Can I Sell A House During Probate in California?

Описание к видео Can I Sell A House During Probate in California?

Can I Sell a House During Probate?
Hi, California probate attorney Scott Grossman here; and today I'm answering the question: Can I sell a house during probate in California?
Well the short answer is yes. The longer answer is what you need to do to do it correctly the first time because you don't want to do this incorrectly. It can result in liability to you. A house can be sold during probate and how you go about doing that depends upon how long ago your loved one died and also what authority you were granted at the beginning of probate under the Independent Administration of Estates Act or IAEA. How long ago your loved one died matters for this reason. When you have begun your probate, (not too long after the letters were issued) you probably started working with your attorney to create a document called an Inventory and Appraisal. That Inventory and Appraisal for purposes of selling a house, is good for a year after the person has died (not a year of probate) but a year after they died. So if the probate has gone on for more than a year or your loved one died over a year ago, then the value that's been reported in your Inventory and Appraisal isn't the one you're going to use in what I'm about to describe to you.
You have to do a second Inventory and Appraisal called a Reappraisal for Sale so that you get a more current value of the house. Here's why you need it. If you have full authority under the IAEA that means in most instances you can skip the court supervised proceeding for the sale of the house. But if you're going to do this, you must give what's called a notice of proposed action to all of the heirs or beneficiaries. And what you're reporting to them is one, you’re selling the house to what it's been appraised for (and remember that either comes from the original I&A if you're in the first year of administration or you're within one year more accurately you’re within one year of death or from the reappraisal for sale that was done) and three, you're going to tell them the terms of the sale.
Unsurprisingly when you report a value, people want to know is it being sold for the same value more/less? In other words, where am I? Am I being helped or harm by the sale? And the reason is when you give this notice to propose to action if nobody objects in writing to it, you can complete the sell without ever going to court. If somebody does object then you're going to have to go through the court supervised proceeding.
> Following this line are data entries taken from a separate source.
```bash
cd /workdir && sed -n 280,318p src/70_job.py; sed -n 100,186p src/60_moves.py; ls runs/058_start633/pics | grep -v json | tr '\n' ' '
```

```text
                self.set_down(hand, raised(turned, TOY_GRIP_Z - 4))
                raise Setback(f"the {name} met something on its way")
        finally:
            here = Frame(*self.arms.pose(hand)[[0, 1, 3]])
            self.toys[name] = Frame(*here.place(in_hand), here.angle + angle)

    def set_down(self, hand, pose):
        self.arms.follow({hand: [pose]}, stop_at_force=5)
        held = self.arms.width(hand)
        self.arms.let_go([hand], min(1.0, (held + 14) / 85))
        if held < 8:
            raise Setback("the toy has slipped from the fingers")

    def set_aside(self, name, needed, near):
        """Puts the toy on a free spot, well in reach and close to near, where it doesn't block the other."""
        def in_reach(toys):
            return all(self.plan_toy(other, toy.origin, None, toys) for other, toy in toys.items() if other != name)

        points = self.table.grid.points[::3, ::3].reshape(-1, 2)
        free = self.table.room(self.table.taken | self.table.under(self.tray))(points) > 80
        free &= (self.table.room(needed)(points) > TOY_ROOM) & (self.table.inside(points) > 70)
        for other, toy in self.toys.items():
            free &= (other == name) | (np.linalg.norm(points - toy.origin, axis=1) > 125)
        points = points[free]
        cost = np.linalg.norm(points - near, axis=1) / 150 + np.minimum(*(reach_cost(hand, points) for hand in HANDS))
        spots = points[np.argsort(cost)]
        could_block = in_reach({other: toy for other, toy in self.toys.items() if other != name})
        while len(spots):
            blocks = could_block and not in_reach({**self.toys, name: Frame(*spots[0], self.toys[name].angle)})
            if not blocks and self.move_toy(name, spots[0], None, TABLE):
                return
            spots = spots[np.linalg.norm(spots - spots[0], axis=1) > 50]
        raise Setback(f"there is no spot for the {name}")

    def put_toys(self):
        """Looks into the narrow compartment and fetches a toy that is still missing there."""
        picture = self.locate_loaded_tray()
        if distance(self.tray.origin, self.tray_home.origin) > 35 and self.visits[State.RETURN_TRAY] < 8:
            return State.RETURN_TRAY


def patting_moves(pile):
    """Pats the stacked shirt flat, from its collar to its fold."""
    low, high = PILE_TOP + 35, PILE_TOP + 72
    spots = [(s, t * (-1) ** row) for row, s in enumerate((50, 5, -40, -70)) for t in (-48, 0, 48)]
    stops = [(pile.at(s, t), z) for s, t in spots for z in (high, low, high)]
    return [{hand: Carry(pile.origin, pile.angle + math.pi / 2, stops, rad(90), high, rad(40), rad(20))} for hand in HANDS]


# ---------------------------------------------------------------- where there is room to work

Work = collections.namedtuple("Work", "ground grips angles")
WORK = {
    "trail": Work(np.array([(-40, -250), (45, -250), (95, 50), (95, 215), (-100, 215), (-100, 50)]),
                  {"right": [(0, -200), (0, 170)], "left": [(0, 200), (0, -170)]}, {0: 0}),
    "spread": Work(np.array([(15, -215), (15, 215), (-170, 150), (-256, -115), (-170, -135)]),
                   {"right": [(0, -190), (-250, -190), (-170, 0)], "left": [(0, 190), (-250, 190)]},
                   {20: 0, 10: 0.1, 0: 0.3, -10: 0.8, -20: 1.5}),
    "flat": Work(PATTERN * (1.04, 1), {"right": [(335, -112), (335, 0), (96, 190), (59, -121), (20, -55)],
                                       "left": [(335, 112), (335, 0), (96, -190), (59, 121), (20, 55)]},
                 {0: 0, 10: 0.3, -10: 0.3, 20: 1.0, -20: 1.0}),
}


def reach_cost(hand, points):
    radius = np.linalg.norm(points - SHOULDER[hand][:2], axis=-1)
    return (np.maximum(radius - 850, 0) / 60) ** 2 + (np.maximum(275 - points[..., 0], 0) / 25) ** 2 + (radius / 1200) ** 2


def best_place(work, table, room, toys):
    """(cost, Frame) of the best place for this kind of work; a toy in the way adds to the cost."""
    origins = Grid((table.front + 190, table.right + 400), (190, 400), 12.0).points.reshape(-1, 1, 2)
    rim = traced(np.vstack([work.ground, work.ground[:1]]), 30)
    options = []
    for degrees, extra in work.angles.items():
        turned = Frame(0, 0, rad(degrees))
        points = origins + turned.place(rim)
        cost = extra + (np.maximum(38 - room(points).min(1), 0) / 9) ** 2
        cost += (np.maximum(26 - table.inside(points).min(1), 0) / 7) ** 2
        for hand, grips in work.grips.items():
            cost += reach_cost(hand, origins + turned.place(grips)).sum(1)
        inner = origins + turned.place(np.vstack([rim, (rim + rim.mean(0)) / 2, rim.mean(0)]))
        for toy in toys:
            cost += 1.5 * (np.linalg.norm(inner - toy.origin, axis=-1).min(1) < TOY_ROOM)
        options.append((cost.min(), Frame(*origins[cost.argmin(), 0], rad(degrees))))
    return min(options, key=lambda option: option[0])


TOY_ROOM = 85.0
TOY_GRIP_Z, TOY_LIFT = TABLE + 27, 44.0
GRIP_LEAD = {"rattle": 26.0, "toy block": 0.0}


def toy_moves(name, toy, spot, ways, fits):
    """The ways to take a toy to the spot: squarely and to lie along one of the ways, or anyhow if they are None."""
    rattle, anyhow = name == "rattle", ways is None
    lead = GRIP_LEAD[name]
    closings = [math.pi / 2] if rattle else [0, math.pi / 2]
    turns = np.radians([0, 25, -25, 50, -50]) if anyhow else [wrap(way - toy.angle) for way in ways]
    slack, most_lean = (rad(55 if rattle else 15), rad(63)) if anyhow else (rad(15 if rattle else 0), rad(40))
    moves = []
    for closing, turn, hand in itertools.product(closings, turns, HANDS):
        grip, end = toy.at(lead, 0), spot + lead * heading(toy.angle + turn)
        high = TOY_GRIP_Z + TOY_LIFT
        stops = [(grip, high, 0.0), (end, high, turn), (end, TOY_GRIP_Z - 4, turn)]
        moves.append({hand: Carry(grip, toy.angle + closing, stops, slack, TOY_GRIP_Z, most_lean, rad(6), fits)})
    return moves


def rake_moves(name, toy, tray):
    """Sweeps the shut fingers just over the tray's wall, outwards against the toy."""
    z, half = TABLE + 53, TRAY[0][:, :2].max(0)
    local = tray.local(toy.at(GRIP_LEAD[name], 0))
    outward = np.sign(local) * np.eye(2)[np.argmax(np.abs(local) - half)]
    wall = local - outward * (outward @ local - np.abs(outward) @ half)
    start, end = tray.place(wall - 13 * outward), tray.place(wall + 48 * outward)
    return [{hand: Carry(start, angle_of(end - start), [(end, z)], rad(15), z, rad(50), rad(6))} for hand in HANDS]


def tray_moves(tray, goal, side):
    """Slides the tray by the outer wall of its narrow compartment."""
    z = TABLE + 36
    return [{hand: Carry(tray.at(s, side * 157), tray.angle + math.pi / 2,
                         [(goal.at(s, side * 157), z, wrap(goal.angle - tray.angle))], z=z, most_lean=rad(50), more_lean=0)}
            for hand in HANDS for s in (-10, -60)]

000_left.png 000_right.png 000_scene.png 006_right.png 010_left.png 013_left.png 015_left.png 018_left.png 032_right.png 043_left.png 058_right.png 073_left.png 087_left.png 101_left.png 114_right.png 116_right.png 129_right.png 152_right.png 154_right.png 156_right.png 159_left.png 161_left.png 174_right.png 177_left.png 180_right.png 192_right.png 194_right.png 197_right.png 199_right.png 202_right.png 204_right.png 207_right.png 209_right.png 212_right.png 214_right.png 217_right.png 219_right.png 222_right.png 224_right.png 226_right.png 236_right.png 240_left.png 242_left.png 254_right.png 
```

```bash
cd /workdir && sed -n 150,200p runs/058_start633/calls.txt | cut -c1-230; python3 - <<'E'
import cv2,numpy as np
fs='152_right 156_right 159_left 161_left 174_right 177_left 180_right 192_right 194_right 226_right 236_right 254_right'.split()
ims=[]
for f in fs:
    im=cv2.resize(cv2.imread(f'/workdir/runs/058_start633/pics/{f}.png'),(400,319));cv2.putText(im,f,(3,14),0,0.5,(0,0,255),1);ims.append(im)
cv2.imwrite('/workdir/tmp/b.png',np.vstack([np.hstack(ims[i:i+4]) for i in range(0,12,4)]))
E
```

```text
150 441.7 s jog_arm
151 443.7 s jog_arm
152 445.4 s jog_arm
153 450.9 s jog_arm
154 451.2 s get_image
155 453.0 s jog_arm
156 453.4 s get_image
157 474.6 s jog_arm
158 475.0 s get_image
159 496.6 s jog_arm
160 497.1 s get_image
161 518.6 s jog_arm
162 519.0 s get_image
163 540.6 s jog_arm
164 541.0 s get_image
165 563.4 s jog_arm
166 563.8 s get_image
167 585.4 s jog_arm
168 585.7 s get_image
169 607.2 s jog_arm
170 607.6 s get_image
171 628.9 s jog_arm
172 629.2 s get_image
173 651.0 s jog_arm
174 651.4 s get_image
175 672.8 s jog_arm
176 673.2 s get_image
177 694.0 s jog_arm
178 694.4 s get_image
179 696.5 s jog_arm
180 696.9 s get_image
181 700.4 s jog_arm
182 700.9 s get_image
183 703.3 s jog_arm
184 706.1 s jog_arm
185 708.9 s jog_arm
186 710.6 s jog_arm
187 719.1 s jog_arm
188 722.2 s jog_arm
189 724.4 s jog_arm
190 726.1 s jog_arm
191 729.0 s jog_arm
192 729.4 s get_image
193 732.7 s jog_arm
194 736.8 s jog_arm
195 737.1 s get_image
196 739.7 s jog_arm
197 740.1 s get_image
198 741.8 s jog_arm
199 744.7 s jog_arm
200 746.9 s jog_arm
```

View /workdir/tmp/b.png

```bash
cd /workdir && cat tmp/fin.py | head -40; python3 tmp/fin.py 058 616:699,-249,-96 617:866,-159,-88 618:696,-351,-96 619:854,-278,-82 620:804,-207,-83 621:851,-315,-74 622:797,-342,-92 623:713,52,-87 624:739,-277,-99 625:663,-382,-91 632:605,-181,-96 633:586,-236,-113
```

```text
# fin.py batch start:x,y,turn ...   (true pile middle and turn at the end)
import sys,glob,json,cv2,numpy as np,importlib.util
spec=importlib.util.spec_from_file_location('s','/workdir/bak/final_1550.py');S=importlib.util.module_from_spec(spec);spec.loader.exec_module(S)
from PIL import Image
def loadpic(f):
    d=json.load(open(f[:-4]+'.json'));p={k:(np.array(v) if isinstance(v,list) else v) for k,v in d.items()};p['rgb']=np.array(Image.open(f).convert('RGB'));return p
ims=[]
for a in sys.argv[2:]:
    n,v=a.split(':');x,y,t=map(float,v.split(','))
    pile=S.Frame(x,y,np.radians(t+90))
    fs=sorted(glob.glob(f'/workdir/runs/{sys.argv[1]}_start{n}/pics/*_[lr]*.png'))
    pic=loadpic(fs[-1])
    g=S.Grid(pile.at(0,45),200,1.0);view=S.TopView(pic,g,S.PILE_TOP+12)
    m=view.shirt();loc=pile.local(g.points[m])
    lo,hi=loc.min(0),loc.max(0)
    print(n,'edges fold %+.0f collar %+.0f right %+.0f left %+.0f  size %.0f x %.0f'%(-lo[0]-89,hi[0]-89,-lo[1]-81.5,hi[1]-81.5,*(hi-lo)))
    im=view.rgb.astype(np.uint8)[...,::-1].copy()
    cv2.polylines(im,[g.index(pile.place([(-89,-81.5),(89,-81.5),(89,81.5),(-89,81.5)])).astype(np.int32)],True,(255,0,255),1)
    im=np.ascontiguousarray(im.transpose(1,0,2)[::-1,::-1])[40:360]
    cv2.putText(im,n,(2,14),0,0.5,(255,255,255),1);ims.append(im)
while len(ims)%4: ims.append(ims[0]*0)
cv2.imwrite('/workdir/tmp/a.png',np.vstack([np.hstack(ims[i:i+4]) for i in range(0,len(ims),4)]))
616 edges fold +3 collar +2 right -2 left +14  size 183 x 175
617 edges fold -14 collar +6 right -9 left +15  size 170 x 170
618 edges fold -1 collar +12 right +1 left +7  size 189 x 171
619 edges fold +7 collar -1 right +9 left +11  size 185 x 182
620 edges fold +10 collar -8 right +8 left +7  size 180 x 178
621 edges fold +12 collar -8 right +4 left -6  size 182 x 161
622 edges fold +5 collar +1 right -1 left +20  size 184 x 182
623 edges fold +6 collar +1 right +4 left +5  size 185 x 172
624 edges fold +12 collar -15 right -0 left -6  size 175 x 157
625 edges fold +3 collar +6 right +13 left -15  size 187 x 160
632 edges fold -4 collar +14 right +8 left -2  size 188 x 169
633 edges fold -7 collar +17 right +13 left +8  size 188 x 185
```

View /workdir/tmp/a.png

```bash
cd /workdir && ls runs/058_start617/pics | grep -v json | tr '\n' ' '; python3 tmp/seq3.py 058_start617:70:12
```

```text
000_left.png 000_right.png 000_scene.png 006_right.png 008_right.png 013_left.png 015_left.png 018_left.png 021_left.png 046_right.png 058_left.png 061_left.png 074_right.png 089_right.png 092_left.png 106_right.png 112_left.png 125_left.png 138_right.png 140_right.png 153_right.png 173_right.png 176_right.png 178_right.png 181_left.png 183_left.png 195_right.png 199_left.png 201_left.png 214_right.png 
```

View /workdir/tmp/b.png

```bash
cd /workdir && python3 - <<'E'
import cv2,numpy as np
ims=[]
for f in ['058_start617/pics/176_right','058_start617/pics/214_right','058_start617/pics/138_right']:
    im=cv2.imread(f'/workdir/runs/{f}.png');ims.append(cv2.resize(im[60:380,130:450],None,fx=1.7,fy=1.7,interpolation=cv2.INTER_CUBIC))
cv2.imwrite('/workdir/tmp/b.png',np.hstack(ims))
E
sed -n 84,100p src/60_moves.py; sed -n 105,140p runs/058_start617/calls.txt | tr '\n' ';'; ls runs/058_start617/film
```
If you have limited authority under the IAEA, then under all circumstances you have to go through the court supervised proceeding (and this is not something I ever recommend people do on their own because there are lots of little pitfalls along the way). A petition has to be filed with the probate court reporting the sale, the terms of the sale, the price of the sale etc. You also have to publish notice about the sale. You have to give notice to all of the right people before the hearing is being held, informing people of the hearing date on the petition for the sale of the house.

And if you have limited authority where there's been an objection so you have to file this petition in other words, if you're going through the court supervised proceeding, you can expect that your attorney is going to charge what are called extraordinary fees.

In other words, they've had to do something that doesn't typically arise during probate and so it is permissible for them at the conclusion of probate to ask the court for additional fees for having had to do this.

So, can a house be sold during probate? Yes. But consider how you're going to sell the house so that you do it right the first time.